El sepulturero ahora, además de cansado, se siente triste al evocar, como si los viviera de nuevo, aquellos felices días de su infancia, cuando del brazo de su padre por las estrechas calles de La Habana Vieja conoció este ilustre muerto que ha concluido su loco deambular conjurando a los hombres y a las cosas. Solo un humilde cojín de flores está con él. Pero no está solo, ni siquiera en este momento final.

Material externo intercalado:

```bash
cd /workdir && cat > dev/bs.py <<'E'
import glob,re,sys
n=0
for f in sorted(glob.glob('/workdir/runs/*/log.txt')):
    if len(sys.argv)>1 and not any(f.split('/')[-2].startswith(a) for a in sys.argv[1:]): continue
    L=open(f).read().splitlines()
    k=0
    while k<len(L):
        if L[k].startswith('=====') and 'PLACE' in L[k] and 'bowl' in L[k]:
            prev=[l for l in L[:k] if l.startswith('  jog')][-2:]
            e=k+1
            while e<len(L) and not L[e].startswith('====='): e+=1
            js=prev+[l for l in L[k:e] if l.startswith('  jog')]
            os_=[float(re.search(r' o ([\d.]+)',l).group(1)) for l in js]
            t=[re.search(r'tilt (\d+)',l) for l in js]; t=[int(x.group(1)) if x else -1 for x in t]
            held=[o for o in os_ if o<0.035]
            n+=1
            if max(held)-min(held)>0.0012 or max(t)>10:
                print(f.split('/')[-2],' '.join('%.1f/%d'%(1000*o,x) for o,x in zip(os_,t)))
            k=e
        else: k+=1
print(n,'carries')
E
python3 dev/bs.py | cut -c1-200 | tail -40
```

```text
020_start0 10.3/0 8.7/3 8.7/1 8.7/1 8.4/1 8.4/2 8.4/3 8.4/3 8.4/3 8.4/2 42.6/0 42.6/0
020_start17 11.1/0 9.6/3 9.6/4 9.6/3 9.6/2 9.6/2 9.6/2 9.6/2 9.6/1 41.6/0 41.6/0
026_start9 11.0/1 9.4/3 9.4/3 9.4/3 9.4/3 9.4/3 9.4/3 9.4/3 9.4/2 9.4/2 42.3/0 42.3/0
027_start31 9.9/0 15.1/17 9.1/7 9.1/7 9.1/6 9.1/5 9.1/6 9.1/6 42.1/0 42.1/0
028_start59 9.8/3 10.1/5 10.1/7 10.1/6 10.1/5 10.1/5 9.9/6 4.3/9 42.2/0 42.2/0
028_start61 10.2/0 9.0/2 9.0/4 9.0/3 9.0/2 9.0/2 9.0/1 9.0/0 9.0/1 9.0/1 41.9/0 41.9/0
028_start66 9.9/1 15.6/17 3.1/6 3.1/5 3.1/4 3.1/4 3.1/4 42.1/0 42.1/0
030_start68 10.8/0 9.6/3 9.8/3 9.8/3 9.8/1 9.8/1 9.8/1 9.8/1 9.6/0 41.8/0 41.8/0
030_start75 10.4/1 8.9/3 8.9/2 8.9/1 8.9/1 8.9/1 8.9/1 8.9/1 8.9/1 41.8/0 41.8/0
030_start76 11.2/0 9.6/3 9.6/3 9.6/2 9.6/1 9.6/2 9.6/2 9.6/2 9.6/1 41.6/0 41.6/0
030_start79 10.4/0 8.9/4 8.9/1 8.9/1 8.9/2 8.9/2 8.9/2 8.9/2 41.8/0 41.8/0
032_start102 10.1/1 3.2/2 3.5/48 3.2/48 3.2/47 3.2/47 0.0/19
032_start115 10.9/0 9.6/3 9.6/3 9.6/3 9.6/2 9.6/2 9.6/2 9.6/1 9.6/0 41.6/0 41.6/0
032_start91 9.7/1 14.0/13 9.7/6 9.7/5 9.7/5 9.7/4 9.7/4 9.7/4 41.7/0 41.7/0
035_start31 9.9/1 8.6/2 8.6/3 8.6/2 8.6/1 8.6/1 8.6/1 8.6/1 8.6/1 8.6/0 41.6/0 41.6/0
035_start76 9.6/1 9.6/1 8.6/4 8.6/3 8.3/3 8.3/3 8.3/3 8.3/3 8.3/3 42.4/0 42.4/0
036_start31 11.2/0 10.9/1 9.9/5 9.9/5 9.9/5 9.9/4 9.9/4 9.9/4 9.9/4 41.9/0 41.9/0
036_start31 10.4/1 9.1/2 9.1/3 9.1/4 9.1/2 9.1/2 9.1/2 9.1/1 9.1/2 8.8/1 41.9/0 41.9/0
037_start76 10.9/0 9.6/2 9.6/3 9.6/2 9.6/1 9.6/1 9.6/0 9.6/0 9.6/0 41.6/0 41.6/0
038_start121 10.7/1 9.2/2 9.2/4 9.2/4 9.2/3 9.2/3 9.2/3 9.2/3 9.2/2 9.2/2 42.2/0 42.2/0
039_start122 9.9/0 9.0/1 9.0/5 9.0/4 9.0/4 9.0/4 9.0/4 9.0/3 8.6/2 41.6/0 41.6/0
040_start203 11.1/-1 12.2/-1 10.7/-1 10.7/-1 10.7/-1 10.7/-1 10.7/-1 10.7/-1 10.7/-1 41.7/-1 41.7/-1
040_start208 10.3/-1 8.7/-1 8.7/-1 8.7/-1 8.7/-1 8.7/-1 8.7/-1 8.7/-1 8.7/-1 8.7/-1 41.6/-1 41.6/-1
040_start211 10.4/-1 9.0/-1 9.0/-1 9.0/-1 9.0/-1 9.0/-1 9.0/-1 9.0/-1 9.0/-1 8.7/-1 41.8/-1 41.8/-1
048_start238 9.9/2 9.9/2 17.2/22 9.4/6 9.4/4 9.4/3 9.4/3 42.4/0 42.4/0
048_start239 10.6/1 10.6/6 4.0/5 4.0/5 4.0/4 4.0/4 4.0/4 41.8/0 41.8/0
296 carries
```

Con un gesto de resignación da comienzo a su faena. Finalmente, con la última paletada de tierra, musita, persignándose, en medio del cementerio solitario: «Dios lo tenga en la Gloria». Después, con el sombrero entre las encallecidas manos y la cabeza baja, agrega emocionado: «Amén».
El humilde sepulturero del cementerio de Calabazar, sensible y de pura raíz popular, rendía así el último homenaje, en nombre de todos los ausentes, a una leyenda habanera que le fascinó desde su niñez y que continuaría viva más allá de la tumba.
Sala Juan Manuel Márquez, Hospital Psiquiátrico de La Habana, 10 de diciembre de 1981, 8.30 p. m. Un grupo de pacientes se encuentra frente al receptor de televisión. Entre ellos, un anciano encorvado, observa con atención el programa Escriba y Lea. De pronto, desde la pequeña pantalla, alguien menciona su nombre y una amplia sonrisa de satisfacción le ilumina el rostro cuando todos vuelven los ojos hacia él. ¿Quién es este paciente y por qué se ha convertido en un personaje célebre? Indaguemos con el panel…
Moderador: Bien, este segundo tema de la noche, ya saben que no lleva información visual, tampoco para usted, amigo televidente. Así que vamos a decirles que se trata de un personaje célebre y esta vez debe comenzar la ronda de preguntas la doctora Ortiz.
Dra. Ortiz: Este personaje célebre, ¿es de nuestra era?
Moderador: De nuestra era.
Dra. Ortiz: ¿De algún momento posterior a la Edad Antigua?
Moderador: Posterior
Dra. Ortiz: ¿Posterior también a la Edad Media?